Production of the North American market second-generation Kicks will be done in Aguascalientes, Mexico. Nissan was forced to delay the start of production (SOP) date by an additional six months from the initially planned December 2023 to June 2024 due to several issues, such as failure to pass crash safety tests and tooling theft at a supplier factory in Mexico.

=== Markets ===

==== Argentina ====
The second-generation Kicks was launched in Argentina on 10 December 2025. Imported from Brazil, it is available with three trim levels: Sense, Advance and Exclusive, it is powered by the 1.0-litre flex-fuel turbocharged petrol engine.

==== Brazil ====
The second-generation Kicks was launched in Brazil on 18 June 2025, with four trim levels: Sense, Advance, Exclusive and Platinum, it is powered by the 1.0-litre flex-fuel turbocharged petrol engine.

==== Japan ====
The second-generation Kicks was launched in Japan on 17 June 2026. It is only available with the e-Power series hybrid powertrain with optional e-4ORCE all-wheel drive. The trim levels are offered: X, X+, and G. Unlike the previous generation, it is locally assembled at the Oppama plant in Yokosuka, Kanagawa instead of being imported from Thailand or Mexico.

==== Mexico ====
Pricing for the Mexican-spec Kicks were announced on 6 November 2024. For the Mexican market, the trim levels are: Sense, Advance, Exclusive and Platinum.

==== Middle East ====
The second-generation Kicks was launched in the Middle East on 17 February 2025, with four trim levels: S, SV, SV+, and SL.

==== North America ====
Pricing for the North American-spec Kicks were announced in August 2024. For the North American market, the trim levels are: S, SV and SR, with a Premium Package available for the SR trim level.

=== Safety ===
The 2025 model year Kicks was awarded "Top Safety Pick" by IIHS. The second-generation Kicks is equipped with Nissan Safety Shield 360 system as standard across all trims, includes Automatic Emergency Braking with Pedestrian Detection, Blind Spot Warning, High Beam Assist, Lane Departure Warning, Rear Automatic Braking and Rear Cross Traffic Alert.

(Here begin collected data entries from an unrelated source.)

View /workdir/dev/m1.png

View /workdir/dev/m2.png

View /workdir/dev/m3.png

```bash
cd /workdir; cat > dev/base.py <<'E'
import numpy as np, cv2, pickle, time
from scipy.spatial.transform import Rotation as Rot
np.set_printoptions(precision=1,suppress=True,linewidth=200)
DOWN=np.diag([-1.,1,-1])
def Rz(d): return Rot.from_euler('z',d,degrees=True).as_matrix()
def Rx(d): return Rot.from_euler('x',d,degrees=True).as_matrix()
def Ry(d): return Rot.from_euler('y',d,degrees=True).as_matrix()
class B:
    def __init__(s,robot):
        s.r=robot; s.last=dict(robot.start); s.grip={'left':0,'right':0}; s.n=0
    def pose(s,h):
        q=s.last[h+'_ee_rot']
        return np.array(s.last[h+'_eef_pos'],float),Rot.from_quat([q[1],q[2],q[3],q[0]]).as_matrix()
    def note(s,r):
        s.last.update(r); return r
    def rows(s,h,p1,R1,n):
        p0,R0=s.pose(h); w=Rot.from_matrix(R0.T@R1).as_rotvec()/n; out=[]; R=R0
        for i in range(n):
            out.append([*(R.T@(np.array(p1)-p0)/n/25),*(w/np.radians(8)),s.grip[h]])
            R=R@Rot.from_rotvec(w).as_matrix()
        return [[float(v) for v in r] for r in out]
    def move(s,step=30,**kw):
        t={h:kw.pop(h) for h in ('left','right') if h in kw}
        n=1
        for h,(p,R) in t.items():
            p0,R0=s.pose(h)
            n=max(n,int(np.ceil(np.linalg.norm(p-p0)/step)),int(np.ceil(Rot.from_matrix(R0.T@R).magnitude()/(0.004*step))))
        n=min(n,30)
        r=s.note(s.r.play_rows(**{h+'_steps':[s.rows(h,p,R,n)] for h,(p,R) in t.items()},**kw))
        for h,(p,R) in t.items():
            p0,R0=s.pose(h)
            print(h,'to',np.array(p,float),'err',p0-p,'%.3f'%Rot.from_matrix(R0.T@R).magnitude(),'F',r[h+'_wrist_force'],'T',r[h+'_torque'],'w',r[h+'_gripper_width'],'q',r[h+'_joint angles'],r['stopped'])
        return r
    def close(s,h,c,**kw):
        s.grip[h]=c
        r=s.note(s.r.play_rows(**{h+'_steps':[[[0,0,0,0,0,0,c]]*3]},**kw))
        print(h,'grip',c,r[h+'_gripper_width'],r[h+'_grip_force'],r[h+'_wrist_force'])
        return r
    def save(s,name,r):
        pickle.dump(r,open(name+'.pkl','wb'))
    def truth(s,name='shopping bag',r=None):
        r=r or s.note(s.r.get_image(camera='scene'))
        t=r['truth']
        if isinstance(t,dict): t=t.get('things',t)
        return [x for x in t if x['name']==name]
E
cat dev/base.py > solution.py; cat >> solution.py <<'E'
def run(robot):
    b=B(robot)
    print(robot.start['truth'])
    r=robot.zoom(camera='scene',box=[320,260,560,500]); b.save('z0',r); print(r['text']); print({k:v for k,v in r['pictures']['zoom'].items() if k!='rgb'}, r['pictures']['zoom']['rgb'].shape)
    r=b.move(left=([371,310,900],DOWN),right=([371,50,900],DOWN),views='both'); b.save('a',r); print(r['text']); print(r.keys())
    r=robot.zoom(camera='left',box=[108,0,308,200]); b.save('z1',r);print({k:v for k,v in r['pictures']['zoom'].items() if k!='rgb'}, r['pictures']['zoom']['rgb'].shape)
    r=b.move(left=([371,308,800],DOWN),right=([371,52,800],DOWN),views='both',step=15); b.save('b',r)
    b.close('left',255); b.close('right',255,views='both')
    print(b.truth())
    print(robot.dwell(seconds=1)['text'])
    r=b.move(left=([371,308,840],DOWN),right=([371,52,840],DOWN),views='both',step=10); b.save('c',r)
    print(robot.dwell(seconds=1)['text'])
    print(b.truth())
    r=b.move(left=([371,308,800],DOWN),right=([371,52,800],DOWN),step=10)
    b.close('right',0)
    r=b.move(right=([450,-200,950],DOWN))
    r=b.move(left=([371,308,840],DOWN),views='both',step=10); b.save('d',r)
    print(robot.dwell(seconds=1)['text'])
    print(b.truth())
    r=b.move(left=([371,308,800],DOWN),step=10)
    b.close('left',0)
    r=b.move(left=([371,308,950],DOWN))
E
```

IIHS scores (2025 model year)
| Small overlap front | Good |
| Moderate overlap front (original test) | Good |
| Moderate overlap front (updated test) | Poor |
| Side (updated test) | Good |
| Headlights | Good |
| Front crash prevention: vehicle-to-pedestrian | Good |
| Seatbelt reminders | Marginal |
| Child seat anchors (LATCH) ease of use | Good+ |

Latin NCAP 3.5 test results Nissan New Kicks + 6 Airbags (2025, similar to Euro NCAP 2017)
| Test | Points | % |
|---|---|---|
| Overall: | Star |  |
| Adult occupant: | 36.13 | 90% |
| Child occupant: | 45.00 | 92% |
| Pedestrian: | 36.29 | 76% |
| Safety assist: | 36.63 | 85% |

== Sales ==

| Calendar year | Japan | Brazil | Argentina | Colombia | Mexico | China | Taiwan | U.S. | Canada | Thailand | Indonesia | Malaysia | UAE | India (D15) |
|---|---|---|---|---|---|---|---|---|---|---|---|---|---|---|
| 2016 |  | 10,712 |  |  | 5,264 |  |  |  |  |  |  |  |  |  |
| 2017 |  | 33,464 | 1,582 | 2,568 | 22,438 | 44,142 |  |  |  |  |  |  | 2,411 |  |
| 2018 |  | 46,812 | 6,533 | 4,021 | 21,801 | 35,864 | 6,554 | 23,312 | 4,362 |  |  |  | 3,824 |  |
| 2019 |  | 56,062 | 4,575 | 3,510 | 17,837 | 47,785 | 16,882 | 58,193 | 16,086 |  |  |  | 3,491 | 4,776 |
| 2020 | 18,326 | 36,444 | 4,938 | 2,091 | 10,792 | 26,373 | 15,739 | 58,858 | 14,150 | 1,351 | 153 |  | 2,095 | 1,817 |
| 2021 | 35,044 | 36,527 | 5,525 | 3,864 | 13,988 | 18,813 | 12,762 | 82,960 | 18,750 | 1,368 | 592 |  |  | 1,860 |
| 2022 | 18,697 | 38,942 | 4,502 | 1,658 | 16,265 | 10,501 | 12,676 | 54,879 | 13,115 | 4,909 | 467 |  |  | 1,438 |
| 2023 | 15,778 | 50,781 | 4,700 | 1,829 | 19,322 | 8,994 | 9,085 | 66,820 | 13,621 | 5,487 | 141 |  |  |  |
| 2024 | 14,346 | 60,444 | 3,624 | 2,969 | 23,679 | 9,313 | 5,661 | 77,356 | 24,084 | 2,855 | 75 |  |  |  |
| 2025 |  | 58,401 |  | 5,519 | 26,276 | 3,556 |  | 103,575 | 40,956 |  | 26 | 1,214 |  |  |

Note: For countries where they are reported separately, sales figures here include both the Kicks and Kicks Play.